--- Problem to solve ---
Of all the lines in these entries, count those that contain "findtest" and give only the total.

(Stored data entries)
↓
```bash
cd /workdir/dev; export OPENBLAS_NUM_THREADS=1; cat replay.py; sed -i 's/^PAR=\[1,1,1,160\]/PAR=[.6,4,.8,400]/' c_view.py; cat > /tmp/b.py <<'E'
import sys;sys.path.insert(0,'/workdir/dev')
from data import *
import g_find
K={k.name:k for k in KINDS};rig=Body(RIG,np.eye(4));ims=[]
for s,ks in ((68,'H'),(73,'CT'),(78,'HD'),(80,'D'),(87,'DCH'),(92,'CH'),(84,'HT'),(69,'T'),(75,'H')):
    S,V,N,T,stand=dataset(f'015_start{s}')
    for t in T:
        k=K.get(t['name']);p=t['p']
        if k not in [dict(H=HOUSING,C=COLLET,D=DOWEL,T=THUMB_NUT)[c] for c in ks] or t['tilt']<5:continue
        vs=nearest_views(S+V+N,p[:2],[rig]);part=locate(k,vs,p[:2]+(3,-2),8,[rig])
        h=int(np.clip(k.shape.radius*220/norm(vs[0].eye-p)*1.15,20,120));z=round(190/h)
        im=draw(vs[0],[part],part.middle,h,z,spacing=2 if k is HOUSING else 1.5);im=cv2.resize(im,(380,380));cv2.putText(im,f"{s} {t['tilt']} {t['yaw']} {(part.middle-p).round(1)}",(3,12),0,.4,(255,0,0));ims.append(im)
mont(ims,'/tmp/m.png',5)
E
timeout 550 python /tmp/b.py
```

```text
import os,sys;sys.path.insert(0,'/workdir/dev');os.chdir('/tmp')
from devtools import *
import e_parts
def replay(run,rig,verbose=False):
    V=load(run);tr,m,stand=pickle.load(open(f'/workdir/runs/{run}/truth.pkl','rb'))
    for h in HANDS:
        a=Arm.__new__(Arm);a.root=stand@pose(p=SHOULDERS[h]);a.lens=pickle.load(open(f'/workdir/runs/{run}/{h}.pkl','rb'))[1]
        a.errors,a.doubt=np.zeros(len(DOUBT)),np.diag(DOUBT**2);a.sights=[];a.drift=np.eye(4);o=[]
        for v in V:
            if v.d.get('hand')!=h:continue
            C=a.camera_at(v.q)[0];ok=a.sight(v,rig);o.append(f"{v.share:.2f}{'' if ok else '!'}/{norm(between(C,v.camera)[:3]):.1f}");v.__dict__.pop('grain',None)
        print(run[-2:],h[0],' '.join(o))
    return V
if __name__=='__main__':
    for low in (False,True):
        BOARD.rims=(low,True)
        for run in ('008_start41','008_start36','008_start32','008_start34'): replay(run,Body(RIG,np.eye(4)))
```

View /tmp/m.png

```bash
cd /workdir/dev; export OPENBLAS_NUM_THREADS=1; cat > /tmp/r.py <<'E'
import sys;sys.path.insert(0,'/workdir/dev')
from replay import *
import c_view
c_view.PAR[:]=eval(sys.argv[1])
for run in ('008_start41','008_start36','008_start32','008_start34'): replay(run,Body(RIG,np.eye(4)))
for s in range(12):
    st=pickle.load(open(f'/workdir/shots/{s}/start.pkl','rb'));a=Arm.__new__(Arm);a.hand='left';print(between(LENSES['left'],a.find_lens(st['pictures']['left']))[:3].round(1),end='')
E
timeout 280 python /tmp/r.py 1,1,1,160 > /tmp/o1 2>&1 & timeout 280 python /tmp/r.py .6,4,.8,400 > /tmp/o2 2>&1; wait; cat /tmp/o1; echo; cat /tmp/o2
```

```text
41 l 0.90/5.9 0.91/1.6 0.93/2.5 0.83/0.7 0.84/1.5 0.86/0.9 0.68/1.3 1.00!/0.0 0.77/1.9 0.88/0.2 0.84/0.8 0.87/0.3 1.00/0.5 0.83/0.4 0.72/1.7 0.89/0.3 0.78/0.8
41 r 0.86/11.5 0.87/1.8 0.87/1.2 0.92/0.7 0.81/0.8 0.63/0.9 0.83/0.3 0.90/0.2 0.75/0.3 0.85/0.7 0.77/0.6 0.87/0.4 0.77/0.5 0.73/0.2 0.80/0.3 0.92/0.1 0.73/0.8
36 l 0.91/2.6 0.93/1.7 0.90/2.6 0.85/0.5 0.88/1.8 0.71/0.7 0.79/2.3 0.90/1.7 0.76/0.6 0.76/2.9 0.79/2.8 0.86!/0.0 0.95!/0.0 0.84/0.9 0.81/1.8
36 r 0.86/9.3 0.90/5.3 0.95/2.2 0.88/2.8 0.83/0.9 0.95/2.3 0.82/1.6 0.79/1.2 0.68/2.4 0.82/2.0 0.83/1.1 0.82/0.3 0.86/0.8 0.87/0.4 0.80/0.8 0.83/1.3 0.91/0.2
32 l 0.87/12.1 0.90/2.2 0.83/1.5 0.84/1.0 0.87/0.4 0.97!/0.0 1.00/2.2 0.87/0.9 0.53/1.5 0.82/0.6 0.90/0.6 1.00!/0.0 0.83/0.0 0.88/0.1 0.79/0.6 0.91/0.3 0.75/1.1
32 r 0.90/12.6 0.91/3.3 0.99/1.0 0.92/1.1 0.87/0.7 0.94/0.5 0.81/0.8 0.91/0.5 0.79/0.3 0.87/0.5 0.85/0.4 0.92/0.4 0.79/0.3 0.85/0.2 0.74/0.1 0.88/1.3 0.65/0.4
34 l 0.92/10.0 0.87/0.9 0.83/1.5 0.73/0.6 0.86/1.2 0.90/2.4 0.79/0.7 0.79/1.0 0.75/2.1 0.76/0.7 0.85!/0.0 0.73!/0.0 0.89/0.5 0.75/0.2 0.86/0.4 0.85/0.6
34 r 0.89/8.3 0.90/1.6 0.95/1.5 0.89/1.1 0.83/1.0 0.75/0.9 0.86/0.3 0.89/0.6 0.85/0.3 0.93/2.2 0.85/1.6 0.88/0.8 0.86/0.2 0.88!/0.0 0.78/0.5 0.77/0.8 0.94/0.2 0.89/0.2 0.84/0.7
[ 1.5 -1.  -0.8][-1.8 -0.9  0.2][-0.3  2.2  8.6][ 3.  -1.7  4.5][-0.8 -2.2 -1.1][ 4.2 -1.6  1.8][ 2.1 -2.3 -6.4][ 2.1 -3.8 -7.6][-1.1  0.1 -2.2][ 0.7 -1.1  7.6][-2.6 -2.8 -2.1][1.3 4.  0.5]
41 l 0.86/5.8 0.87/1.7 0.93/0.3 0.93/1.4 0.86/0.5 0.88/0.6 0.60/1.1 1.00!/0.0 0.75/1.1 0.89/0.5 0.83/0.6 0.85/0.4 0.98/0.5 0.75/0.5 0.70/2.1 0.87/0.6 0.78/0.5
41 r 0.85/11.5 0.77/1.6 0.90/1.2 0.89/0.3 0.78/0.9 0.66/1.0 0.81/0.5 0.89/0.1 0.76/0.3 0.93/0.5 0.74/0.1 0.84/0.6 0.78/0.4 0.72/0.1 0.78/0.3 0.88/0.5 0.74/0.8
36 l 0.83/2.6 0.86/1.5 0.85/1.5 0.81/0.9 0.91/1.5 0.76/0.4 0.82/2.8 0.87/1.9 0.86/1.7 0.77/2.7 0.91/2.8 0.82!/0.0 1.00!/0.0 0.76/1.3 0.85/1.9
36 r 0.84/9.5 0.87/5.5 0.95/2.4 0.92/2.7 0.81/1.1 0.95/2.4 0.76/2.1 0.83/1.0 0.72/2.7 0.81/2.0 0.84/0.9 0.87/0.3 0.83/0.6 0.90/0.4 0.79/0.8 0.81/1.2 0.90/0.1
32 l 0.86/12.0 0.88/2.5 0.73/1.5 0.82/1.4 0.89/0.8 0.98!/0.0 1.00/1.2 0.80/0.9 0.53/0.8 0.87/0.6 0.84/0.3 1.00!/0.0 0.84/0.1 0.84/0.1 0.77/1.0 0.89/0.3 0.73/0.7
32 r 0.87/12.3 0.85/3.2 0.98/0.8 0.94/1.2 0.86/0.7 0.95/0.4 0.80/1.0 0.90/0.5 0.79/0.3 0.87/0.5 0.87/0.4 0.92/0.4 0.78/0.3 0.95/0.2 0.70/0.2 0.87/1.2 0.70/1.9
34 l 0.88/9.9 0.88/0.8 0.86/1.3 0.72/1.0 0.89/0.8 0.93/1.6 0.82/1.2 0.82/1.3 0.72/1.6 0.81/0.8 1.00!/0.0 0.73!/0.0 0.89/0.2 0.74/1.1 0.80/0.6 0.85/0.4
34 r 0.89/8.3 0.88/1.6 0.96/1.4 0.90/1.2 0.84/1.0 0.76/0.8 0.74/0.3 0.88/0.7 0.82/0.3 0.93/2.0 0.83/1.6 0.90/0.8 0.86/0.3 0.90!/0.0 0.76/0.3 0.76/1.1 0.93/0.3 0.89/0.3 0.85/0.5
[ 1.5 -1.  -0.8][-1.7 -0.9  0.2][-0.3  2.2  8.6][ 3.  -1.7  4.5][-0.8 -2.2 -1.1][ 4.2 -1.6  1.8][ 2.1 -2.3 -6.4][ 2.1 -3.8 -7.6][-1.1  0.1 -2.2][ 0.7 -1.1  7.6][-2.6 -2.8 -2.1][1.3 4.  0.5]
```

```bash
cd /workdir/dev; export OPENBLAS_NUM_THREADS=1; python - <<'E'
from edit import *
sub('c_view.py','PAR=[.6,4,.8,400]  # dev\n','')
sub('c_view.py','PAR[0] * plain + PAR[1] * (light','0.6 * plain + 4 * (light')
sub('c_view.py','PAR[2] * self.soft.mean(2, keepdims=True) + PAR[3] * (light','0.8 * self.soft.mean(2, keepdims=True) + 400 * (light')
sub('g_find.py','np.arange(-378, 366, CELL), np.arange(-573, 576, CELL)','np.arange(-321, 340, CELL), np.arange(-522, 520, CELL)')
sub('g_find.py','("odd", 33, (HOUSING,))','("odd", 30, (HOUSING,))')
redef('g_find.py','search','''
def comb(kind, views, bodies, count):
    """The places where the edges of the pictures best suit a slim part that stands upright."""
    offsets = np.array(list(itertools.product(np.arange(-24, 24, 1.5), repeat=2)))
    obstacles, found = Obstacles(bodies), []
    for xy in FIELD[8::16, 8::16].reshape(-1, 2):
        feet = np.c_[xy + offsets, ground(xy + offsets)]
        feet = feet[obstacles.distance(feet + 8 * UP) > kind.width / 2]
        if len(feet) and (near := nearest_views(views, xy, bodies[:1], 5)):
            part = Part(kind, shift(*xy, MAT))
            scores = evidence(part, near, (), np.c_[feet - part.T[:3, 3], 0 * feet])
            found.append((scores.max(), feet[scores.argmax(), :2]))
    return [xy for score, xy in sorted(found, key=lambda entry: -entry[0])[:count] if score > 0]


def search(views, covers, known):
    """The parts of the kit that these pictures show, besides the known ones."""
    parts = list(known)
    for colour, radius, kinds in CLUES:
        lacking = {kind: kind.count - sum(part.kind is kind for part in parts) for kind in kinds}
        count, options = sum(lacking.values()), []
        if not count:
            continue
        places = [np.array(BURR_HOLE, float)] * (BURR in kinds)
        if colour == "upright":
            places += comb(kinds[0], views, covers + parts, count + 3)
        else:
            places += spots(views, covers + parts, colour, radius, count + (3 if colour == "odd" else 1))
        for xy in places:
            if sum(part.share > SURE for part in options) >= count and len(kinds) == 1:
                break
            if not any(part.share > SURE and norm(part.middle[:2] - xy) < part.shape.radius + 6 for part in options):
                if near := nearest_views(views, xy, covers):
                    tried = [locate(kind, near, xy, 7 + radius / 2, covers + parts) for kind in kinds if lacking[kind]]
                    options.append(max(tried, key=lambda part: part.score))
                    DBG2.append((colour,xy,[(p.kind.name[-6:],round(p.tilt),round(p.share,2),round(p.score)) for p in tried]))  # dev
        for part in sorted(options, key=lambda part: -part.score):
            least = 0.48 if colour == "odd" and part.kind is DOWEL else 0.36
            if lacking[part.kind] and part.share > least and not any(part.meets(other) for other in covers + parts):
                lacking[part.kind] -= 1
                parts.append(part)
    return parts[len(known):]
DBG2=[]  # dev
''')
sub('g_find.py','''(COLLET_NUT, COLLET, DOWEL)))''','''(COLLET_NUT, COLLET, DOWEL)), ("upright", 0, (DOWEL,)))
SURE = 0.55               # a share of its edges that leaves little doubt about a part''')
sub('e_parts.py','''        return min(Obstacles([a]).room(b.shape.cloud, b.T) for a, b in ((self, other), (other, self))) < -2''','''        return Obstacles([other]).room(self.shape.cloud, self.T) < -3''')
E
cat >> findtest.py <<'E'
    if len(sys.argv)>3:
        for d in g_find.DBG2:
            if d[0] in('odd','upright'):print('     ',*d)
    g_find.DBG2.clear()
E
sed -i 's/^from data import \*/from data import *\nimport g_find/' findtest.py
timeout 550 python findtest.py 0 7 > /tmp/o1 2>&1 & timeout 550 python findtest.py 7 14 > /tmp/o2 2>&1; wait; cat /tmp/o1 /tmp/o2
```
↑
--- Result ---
3